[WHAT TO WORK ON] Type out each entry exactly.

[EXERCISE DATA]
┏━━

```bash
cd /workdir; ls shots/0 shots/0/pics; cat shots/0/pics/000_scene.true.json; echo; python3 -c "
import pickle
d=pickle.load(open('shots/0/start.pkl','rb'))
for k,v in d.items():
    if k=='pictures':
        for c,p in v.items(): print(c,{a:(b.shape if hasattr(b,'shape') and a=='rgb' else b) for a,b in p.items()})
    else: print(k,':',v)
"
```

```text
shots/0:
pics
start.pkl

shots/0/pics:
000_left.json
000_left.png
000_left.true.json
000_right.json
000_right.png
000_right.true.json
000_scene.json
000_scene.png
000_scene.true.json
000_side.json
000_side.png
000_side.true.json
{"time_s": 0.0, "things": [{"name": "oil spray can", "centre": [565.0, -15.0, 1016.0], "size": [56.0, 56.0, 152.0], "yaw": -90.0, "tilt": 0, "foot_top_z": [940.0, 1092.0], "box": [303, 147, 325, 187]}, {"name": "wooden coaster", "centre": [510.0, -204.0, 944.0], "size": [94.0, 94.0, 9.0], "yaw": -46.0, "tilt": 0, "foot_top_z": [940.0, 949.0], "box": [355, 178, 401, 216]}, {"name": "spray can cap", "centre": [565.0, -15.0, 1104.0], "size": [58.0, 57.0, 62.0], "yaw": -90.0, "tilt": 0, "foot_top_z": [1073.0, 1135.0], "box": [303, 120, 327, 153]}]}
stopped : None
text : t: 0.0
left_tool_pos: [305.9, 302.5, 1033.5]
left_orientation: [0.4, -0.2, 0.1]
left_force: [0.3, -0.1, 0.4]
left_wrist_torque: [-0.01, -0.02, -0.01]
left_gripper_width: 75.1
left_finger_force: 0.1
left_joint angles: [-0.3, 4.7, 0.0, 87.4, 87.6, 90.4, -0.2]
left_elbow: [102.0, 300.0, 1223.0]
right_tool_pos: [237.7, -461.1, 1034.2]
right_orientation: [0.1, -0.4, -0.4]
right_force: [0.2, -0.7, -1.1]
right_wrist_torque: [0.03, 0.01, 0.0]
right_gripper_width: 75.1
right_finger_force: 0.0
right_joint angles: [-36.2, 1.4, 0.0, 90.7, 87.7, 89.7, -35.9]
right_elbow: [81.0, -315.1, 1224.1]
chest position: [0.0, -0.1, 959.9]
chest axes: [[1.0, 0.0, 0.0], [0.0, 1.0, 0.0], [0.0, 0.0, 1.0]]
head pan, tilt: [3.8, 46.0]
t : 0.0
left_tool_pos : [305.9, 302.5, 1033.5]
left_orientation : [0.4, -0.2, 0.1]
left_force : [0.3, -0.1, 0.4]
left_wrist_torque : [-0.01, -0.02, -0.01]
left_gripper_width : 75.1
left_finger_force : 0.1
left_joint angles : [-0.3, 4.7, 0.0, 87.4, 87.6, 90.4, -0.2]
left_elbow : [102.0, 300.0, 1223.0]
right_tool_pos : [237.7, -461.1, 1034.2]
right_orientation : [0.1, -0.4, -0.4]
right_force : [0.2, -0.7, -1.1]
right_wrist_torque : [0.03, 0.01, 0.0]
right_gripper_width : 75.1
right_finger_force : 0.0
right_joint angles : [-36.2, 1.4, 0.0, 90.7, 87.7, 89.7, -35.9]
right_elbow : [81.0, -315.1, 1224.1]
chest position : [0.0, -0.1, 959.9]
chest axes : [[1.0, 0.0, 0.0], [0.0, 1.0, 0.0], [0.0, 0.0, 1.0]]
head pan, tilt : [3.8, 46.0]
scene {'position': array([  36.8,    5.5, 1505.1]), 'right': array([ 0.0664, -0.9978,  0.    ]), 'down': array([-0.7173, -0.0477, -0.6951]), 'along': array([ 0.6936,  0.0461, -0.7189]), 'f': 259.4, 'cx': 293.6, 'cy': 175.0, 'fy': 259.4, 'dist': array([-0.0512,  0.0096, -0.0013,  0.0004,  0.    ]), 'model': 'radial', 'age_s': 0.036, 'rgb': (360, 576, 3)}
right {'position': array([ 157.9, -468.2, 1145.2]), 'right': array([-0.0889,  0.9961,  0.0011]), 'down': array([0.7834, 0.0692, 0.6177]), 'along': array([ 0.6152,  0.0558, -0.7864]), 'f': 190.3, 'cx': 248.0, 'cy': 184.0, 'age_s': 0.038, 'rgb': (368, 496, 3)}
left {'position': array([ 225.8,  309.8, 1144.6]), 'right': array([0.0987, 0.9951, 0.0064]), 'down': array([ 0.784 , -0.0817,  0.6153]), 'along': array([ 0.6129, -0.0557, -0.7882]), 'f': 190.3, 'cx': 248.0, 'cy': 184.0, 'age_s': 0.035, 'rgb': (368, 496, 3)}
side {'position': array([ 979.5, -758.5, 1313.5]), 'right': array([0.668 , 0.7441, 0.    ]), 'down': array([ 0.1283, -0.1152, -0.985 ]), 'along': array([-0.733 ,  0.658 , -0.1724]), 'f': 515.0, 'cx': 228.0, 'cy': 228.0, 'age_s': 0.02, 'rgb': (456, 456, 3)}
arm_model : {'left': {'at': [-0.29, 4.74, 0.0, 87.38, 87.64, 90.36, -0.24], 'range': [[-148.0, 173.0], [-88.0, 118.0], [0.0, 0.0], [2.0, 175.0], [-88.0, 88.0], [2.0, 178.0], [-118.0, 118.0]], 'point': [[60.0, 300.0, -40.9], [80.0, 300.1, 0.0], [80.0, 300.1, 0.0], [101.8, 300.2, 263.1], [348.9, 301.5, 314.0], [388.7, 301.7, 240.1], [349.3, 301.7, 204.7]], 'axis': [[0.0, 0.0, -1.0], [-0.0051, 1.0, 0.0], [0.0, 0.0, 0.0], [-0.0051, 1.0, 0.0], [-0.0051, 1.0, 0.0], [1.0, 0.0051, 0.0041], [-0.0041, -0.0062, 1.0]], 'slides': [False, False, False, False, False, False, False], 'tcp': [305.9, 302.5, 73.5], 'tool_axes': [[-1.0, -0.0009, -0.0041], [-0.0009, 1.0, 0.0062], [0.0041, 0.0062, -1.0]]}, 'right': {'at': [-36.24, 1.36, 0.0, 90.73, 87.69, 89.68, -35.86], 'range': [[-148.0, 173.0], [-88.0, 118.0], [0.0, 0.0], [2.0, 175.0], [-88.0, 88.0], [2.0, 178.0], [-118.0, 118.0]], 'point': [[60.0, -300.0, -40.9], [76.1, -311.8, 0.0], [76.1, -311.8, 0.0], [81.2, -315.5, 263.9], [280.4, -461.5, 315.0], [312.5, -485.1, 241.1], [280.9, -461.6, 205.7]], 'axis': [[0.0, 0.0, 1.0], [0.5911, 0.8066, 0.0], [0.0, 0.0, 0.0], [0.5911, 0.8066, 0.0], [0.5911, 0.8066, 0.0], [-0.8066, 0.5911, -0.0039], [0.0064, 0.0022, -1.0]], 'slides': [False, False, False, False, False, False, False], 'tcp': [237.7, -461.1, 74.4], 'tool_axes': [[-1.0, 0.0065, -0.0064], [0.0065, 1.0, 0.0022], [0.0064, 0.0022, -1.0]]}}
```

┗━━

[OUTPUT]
```bash
cd /workdir; ls shots/0 shots/0/pics; cat shots/0/pics/000_scene.true.json; echo; python3 -c "
import pickle
d=pickle.load(open('shots/0/start.pkl','rb'))
for k,v in d.items():
    if k=='pictures':
        for c,p in v.items(): print(c,{a:(b.shape if hasattr(b,'shape') and a=='rgb' else b) for a,b in p.items()})
    else: print(k,':',v)
"
```

```text
shots/0:
pics
start.pkl

shots/0/pics:
000_left.json
000_left.png
000_left.true.json
000_right.json
000_right.png
000_right.true.json
000_scene.json
000_scene.png
000_scene.true.json
000_side.json
000_side.png
000_side.true.json
{"time_s": 0.0, "things": [{"name": "oil spray can", "centre": [565.0, -15.0, 1016.0], "size": [56.0, 56.0, 152.0], "yaw": -90.0, "tilt": 0, "foot_top_z": [940.0, 1092.0], "box": [303, 147, 325, 187]}, {"name": "wooden coaster", "centre": [510.0, -204.0, 944.0], "size": [94.0, 94.0, 9.0], "yaw": -46.0, "tilt": 0, "foot_top_z": [940.0, 949.0], "box": [355, 178, 401, 216]}, {"name": "spray can cap", "centre": [565.0, -15.0, 1104.0], "size": [58.0, 57.0, 62.0], "yaw": -90.0, "tilt": 0, "foot_top_z": [1073.0, 1135.0], "box": [303, 120, 327, 153]}]}
stopped : None
text : t: 0.0
left_tool_pos: [305.9, 302.5, 1033.5]
left_orientation: [0.4, -0.2, 0.1]
left_force: [0.3, -0.1, 0.4]
left_wrist_torque: [-0.01, -0.02, -0.01]
left_gripper_width: 75.1
left_finger_force: 0.1
left_joint angles: [-0.3, 4.7, 0.0, 87.4, 87.6, 90.4, -0.2]
left_elbow: [102.0, 300.0, 1223.0]
right_tool_pos: [237.7, -461.1, 1034.2]
right_orientation: [0.1, -0.4, -0.4]
right_force: [0.2, -0.7, -1.1]
right_wrist_torque: [0.03, 0.01, 0.0]
right_gripper_width: 75.1
right_finger_force: 0.0
right_joint angles: [-36.2, 1.4, 0.0, 90.7, 87.7, 89.7, -35.9]
right_elbow: [81.0, -315.1, 1224.1]
chest position: [0.0, -0.1, 959.9]
chest axes: [[1.0, 0.0, 0.0], [0.0, 1.0, 0.0], [0.0, 0.0, 1.0]]
head pan, tilt: [3.8, 46.0]
t : 0.0
left_tool_pos : [305.9, 302.5, 1033.5]
left_orientation : [0.4, -0.2, 0.1]
left_force : [0.3, -0.1, 0.4]
left_wrist_torque : [-0.01, -0.02, -0.01]
left_gripper_width : 75.1
left_finger_force : 0.1
left_joint angles : [-0.3, 4.7, 0.0, 87.4, 87.6, 90.4, -0.2]
left_elbow : [102.0, 300.0, 1223.0]
right_tool_pos : [237.7, -461.1, 1034.2]
right_orientation : [0.1, -0.4, -0.4]
right_force : [0.2, -0.7, -1.1]
right_wrist_torque : [0.03, 0.01, 0.0]
right_gripper_width : 75.1
right_finger_force : 0.0
right_joint angles : [-36.2, 1.4, 0.0, 90.7, 87.7, 89.7, -35.9]
right_elbow : [81.0, -315.1, 1224.1]
chest position : [0.0, -0.1, 959.9]
chest axes : [[1.0, 0.0, 0.0], [0.0, 1.0, 0.0], [0.0, 0.0, 1.0]]
head pan, tilt : [3.8, 46.0]
scene {'position': array([  36.8,    5.5, 1505.1]), 'right': array([ 0.0664, -0.9978,  0.    ]), 'down': array([-0.7173, -0.0477, -0.6951]), 'along': array([ 0.6936,  0.0461, -0.7189]), 'f': 259.4, 'cx': 293.6, 'cy': 175.0, 'fy': 259.4, 'dist': array([-0.0512,  0.0096, -0.0013,  0.0004,  0.    ]), 'model': 'radial', 'age_s': 0.036, 'rgb': (360, 576, 3)}
right {'position': array([ 157.9, -468.2, 1145.2]), 'right': array([-0.0889,  0.9961,  0.0011]), 'down': array([0.7834, 0.0692, 0.6177]), 'along': array([ 0.6152,  0.0558, -0.7864]), 'f': 190.3, 'cx': 248.0, 'cy': 184.0, 'age_s': 0.038, 'rgb': (368, 496, 3)}
left {'position': array([ 225.8,  309.8, 1144.6]), 'right': array([0.0987, 0.9951, 0.0064]), 'down': array([ 0.784 , -0.0817,  0.6153]), 'along': array([ 0.6129, -0.0557, -0.7882]), 'f': 190.3, 'cx': 248.0, 'cy': 184.0, 'age_s': 0.035, 'rgb': (368, 496, 3)}
side {'position': array([ 979.5, -758.5, 1313.5]), 'right': array([0.668 , 0.7441, 0.    ]), 'down': array([ 0.1283, -0.1152, -0.985 ]), 'along': array([-0.733 ,  0.658 , -0.1724]), 'f': 515.0, 'cx': 228.0, 'cy': 228.0, 'age_s': 0.02, 'rgb': (456, 456, 3)}
arm_model : {'left': {'at': [-0.29, 4.74, 0.0, 87.38, 87.64, 90.36, -0.24], 'range': [[-148.0, 173.0], [-88.0, 118.0], [0.0, 0.0], [2.0, 175.0], [-88.0, 88.0], [2.0, 178.0], [-118.0, 118.0]], 'point': [[60.0, 300.0, -40.9], [80.0, 300.1, 0.0], [80.0, 300.1, 0.0], [101.8, 300.2, 263.1], [348.9, 301.5, 314.0], [388.7, 301.7, 240.1], [349.3, 301.7, 204.7]], 'axis': [[0.0, 0.0, -1.0], [-0.0051, 1.0, 0.0], [0.0, 0.0, 0.0], [-0.0051, 1.0, 0.0], [-0.0051, 1.0, 0.0], [1.0, 0.0051, 0.0041], [-0.0041, -0.0062, 1.0]], 'slides': [False, False, False, False, False, False, False], 'tcp': [305.9, 302.5, 73.5], 'tool_axes': [[-1.0, -0.0009, -0.0041], [-0.0009, 1.0, 0.0062], [0.0041, 0.0062, -1.0]]}, 'right': {'at': [-36.24, 1.36, 0.0, 90.73, 87.69, 89.68, -35.86], 'range': [[-148.0, 173.0], [-88.0, 118.0], [0.0, 0.0], [2.0, 175.0], [-88.0, 88.0], [2.0, 178.0], [-118.0, 118.0]], 'point': [[60.0, -300.0, -40.9], [76.1, -311.8, 0.0], [76.1, -311.8, 0.0], [81.2, -315.5, 263.9], [280.4, -461.5, 315.0], [312.5, -485.1, 241.1], [280.9, -461.6, 205.7]], 'axis': [[0.0, 0.0, 1.0], [0.5911, 0.8066, 0.0], [0.0, 0.0, 0.0], [0.5911, 0.8066, 0.0], [0.5911, 0.8066, 0.0], [-0.8066, 0.5911, -0.0039], [0.0064, 0.0022, -1.0]], 'slides': [False, False, False, False, False, False, False], 'tcp': [237.7, -461.1, 74.4], 'tool_axes': [[-1.0, 0.0065, -0.0064], [0.0065, 1.0, 0.0022], [0.0064, 0.0022, -1.0]]}}
```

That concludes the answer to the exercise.